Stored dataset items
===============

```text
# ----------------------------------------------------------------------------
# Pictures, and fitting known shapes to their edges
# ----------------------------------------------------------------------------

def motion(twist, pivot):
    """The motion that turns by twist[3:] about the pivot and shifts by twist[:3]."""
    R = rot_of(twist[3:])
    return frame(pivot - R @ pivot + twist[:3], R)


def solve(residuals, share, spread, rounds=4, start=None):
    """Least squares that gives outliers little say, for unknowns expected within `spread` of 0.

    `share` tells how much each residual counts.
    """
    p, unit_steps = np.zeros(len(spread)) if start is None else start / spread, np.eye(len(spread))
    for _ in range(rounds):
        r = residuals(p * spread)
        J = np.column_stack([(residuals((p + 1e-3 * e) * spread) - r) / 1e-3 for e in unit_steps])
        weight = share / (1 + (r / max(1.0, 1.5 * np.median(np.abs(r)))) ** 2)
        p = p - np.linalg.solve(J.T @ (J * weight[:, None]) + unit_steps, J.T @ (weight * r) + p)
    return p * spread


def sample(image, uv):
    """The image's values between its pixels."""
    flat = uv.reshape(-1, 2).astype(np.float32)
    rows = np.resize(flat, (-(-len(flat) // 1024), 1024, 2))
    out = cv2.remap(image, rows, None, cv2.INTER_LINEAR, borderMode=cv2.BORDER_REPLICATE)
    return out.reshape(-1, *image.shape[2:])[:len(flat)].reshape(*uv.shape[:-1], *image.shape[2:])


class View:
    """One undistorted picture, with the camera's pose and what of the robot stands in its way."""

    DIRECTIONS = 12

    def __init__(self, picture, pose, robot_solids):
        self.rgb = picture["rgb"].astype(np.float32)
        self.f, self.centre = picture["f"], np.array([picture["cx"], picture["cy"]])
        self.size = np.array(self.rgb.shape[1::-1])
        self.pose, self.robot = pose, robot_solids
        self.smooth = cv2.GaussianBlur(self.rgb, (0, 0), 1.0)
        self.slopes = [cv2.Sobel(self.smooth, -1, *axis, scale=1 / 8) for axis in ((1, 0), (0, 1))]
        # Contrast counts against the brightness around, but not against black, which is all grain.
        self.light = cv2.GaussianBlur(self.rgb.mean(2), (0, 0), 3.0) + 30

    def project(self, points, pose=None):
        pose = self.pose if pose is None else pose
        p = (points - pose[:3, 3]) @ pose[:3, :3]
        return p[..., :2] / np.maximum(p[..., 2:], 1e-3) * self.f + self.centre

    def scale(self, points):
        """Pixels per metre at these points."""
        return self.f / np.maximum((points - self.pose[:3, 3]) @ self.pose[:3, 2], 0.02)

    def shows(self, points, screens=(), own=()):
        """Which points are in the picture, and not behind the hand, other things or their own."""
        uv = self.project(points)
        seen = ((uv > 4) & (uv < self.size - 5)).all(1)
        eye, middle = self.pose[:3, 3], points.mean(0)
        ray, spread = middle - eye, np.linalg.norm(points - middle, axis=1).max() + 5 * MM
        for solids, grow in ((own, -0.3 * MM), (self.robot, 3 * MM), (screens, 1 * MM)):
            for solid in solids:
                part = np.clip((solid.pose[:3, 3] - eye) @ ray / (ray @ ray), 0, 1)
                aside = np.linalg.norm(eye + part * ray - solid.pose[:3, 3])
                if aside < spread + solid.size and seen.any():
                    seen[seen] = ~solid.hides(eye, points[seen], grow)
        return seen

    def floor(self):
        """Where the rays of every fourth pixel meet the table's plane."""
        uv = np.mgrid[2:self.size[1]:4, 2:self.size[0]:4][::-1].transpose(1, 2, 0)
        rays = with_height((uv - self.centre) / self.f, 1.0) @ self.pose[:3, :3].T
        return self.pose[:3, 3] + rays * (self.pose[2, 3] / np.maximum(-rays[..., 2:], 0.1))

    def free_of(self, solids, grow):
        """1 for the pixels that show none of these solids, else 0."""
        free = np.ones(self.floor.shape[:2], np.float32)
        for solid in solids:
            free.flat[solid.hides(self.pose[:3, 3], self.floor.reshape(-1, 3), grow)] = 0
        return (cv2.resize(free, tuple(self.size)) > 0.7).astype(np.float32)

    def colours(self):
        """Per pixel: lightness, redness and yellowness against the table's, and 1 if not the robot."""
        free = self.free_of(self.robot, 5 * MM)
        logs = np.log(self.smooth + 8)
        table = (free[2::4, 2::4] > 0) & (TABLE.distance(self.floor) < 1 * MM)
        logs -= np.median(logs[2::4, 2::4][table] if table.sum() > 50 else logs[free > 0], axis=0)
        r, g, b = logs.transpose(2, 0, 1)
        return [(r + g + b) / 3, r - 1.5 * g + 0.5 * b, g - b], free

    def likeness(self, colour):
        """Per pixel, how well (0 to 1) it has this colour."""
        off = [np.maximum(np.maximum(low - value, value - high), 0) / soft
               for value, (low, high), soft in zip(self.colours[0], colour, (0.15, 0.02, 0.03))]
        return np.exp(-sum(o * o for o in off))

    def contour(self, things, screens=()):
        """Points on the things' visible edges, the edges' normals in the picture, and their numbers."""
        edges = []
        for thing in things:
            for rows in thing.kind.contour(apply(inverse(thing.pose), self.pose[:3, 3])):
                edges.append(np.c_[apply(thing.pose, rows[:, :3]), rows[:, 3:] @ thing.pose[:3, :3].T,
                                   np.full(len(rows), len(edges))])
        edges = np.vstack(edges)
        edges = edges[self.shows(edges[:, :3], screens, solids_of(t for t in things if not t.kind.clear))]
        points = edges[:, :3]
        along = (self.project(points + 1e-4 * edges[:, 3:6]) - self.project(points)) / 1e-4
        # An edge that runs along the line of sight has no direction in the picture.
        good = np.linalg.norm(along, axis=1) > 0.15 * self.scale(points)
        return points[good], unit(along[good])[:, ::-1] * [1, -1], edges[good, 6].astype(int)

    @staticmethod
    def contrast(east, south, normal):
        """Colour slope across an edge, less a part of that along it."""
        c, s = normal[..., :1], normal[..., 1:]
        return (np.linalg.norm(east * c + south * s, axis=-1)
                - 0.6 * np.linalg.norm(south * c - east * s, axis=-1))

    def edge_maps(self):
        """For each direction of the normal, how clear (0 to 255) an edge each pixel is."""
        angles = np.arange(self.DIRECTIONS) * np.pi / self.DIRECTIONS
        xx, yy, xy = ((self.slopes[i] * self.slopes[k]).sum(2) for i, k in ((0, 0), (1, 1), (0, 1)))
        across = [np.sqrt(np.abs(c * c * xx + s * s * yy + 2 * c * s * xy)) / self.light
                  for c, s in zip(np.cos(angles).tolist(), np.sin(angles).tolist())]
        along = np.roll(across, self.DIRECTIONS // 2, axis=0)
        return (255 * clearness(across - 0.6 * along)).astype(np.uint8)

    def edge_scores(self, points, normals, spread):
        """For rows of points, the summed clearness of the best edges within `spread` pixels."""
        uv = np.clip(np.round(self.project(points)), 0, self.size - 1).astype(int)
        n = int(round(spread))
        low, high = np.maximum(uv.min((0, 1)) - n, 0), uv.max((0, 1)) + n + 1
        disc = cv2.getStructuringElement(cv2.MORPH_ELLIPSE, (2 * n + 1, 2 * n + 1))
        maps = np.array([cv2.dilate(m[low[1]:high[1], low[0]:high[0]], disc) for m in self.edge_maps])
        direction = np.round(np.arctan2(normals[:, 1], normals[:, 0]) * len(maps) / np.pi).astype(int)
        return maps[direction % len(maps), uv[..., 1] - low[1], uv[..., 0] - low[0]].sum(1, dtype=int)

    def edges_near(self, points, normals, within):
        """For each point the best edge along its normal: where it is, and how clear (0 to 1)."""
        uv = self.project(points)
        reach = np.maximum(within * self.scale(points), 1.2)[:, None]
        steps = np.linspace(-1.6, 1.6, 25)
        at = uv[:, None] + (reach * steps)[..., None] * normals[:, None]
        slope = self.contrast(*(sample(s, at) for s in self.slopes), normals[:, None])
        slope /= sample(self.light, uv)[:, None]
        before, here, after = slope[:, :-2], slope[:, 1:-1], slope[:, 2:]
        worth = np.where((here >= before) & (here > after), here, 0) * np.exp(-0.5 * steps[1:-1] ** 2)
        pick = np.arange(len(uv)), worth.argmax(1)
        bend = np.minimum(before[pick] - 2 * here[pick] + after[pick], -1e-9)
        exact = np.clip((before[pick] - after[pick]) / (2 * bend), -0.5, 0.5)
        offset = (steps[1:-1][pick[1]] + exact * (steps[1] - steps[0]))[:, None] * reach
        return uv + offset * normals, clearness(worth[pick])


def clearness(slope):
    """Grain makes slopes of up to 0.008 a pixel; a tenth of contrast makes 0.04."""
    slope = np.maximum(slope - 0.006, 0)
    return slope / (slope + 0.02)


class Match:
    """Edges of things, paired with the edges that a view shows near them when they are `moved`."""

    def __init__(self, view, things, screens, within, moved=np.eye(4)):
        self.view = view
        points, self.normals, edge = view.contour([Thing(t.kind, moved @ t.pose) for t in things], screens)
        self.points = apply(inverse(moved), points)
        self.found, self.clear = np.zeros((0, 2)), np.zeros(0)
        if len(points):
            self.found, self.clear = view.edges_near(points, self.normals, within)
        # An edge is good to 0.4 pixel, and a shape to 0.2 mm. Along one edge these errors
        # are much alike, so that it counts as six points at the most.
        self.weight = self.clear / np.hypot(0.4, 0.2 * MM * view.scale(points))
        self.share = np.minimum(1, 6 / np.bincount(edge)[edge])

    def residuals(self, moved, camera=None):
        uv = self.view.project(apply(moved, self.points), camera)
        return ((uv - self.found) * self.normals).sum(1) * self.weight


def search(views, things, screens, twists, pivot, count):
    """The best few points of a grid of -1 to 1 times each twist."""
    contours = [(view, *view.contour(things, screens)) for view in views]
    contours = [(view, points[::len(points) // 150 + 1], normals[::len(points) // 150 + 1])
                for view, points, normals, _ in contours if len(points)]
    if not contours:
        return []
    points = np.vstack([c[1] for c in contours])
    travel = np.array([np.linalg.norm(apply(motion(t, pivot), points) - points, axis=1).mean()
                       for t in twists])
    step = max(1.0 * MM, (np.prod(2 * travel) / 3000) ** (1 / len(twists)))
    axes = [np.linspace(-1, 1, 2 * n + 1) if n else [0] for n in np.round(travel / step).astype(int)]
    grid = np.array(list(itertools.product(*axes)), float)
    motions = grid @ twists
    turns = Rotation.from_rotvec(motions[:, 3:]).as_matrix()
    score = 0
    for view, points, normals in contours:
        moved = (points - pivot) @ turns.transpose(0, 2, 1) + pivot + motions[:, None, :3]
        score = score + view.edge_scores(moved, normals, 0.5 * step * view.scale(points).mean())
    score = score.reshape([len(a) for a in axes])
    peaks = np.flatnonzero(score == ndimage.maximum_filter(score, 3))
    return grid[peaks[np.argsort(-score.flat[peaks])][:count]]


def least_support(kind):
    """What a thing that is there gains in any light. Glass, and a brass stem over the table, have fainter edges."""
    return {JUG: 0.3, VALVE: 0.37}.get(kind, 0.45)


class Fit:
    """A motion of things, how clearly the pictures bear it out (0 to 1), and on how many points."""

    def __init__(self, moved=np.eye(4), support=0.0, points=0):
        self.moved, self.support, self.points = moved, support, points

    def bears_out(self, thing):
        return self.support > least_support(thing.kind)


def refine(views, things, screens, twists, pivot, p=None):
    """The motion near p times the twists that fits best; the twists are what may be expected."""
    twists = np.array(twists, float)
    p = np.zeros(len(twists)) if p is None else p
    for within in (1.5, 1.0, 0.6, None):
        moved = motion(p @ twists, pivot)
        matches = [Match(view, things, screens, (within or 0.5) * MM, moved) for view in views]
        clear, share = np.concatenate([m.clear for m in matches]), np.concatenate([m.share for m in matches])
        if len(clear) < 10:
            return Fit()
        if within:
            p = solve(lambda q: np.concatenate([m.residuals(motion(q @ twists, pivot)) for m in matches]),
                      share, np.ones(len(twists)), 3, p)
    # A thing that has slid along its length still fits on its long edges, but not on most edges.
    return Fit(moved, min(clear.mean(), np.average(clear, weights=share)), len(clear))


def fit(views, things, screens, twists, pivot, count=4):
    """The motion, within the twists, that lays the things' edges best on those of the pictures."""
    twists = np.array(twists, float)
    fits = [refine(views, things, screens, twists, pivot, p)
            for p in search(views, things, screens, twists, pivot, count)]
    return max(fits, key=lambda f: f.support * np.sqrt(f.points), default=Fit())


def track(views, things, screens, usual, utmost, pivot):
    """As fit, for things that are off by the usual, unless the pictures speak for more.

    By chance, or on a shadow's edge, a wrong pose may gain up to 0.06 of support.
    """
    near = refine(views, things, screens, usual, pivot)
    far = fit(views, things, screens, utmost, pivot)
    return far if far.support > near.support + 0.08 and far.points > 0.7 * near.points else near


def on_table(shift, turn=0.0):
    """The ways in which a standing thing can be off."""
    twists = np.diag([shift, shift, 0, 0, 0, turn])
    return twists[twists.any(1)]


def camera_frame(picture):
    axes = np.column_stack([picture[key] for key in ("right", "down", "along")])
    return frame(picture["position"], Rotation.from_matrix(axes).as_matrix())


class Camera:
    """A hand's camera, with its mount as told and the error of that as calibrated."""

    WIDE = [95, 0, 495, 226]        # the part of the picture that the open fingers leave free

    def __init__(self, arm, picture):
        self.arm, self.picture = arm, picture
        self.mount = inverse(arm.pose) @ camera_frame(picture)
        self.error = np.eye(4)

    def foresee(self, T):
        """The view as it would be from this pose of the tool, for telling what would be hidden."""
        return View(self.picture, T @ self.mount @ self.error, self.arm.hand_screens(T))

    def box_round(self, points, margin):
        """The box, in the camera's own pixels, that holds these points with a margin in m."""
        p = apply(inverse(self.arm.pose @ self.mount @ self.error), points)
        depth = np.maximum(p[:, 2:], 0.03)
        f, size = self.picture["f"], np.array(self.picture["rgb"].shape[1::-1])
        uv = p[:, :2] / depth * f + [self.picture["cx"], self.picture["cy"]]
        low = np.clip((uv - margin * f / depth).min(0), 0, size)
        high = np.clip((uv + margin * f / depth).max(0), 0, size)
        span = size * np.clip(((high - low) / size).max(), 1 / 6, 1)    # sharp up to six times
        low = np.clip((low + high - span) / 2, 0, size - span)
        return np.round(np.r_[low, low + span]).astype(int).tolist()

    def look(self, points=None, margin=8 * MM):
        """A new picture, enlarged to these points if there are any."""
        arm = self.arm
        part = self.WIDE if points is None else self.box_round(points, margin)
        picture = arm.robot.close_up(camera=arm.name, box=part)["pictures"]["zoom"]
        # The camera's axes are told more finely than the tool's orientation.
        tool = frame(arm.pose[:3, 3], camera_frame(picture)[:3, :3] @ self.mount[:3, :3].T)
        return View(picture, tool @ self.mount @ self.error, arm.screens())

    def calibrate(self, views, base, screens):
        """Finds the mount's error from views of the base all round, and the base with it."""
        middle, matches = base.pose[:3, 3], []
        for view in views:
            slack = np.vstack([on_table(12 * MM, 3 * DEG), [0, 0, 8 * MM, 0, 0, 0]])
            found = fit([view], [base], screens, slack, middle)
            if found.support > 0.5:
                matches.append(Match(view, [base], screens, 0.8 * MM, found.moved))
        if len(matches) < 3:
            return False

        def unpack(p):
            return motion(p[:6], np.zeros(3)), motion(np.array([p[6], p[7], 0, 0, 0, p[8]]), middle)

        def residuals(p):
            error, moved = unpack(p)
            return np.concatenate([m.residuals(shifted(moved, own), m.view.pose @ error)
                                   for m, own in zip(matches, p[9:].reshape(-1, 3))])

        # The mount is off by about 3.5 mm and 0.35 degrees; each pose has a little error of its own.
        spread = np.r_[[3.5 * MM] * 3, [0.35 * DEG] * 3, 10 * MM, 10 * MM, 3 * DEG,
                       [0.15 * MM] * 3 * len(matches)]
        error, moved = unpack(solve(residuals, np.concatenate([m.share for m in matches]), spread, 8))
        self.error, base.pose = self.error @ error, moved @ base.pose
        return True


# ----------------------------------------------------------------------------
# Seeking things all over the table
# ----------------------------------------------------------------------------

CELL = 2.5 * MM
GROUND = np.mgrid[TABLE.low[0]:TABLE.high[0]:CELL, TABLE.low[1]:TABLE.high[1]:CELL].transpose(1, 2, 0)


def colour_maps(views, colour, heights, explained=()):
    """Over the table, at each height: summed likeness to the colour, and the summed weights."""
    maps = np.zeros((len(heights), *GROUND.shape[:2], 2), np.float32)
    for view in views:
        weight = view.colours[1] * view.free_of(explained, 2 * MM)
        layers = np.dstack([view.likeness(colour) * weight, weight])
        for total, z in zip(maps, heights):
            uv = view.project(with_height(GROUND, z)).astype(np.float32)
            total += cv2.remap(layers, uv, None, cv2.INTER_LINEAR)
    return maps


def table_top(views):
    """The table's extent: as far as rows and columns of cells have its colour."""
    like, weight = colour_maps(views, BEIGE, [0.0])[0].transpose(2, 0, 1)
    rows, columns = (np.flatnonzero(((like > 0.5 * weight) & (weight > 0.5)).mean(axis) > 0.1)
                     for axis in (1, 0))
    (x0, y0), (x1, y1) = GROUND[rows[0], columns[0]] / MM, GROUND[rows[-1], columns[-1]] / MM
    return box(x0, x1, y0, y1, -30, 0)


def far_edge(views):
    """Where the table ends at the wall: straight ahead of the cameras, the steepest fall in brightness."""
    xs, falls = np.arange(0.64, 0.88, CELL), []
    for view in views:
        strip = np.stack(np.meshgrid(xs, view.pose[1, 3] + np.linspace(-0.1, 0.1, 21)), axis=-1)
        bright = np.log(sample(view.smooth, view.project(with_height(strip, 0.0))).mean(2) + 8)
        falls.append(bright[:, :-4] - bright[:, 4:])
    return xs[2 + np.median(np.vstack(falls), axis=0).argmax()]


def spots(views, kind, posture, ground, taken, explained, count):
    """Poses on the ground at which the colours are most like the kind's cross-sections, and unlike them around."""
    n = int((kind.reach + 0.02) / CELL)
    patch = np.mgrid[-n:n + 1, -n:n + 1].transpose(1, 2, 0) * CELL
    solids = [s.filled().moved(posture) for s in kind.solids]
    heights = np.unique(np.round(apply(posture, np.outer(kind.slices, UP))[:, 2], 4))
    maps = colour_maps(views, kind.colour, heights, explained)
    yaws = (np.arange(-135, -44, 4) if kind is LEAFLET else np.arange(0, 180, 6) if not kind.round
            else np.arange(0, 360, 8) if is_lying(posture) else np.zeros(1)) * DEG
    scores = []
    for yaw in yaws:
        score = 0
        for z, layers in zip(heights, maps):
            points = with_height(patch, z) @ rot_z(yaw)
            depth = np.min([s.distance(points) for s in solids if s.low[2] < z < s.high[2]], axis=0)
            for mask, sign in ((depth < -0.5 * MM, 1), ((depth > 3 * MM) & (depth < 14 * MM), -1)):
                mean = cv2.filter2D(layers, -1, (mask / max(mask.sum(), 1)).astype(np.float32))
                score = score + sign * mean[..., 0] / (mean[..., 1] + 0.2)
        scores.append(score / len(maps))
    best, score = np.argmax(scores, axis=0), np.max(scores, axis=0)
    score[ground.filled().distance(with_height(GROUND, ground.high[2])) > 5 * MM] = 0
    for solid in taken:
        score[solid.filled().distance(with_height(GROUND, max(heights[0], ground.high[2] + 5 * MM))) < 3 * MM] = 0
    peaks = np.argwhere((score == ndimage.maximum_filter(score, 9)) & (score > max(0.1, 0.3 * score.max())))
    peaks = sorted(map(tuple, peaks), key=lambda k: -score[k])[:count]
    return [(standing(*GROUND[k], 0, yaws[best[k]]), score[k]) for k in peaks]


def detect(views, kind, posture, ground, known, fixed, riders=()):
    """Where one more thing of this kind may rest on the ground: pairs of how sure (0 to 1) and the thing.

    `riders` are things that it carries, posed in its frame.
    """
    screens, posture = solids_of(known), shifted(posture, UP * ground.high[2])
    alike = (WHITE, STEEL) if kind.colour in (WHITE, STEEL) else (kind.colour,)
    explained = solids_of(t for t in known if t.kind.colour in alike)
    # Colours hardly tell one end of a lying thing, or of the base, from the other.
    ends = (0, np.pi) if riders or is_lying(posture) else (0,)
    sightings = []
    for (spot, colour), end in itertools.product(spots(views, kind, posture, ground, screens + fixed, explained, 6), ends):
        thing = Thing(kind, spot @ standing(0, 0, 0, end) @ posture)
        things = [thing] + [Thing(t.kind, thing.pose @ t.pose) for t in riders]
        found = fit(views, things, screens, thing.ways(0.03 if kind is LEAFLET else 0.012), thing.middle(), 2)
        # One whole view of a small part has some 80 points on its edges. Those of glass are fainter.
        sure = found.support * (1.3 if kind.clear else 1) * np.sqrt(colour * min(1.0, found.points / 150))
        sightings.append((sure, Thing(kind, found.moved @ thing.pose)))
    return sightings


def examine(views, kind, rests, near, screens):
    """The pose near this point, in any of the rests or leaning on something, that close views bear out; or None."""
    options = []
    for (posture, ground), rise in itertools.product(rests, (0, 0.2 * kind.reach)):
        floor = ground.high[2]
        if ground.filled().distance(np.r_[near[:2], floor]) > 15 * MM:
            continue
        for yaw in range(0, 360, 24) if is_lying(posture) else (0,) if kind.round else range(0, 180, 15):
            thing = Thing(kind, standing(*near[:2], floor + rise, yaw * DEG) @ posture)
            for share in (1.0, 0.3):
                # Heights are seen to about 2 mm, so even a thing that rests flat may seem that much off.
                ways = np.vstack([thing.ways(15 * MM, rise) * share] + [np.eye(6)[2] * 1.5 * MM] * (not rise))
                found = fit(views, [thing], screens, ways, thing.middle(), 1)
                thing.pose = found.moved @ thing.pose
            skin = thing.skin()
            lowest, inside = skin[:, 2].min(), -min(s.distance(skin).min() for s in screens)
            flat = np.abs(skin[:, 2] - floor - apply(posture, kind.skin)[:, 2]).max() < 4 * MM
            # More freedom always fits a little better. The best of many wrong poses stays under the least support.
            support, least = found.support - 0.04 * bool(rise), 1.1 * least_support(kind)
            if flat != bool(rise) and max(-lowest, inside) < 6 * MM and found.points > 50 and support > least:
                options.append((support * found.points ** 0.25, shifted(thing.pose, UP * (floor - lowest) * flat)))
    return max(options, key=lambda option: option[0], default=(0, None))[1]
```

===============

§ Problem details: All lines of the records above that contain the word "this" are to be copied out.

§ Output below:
        """Per pixel, how well (0 to 1) it has this colour."""
        """The view as it would be from this pose of the tool, for telling what would be hidden."""
    """Where one more thing of this kind may rest on the ground: pairs of how sure (0 to 1) and the thing.
    """The pose near this point, in any of the rests or leaning on something, that close views bear out; or None."""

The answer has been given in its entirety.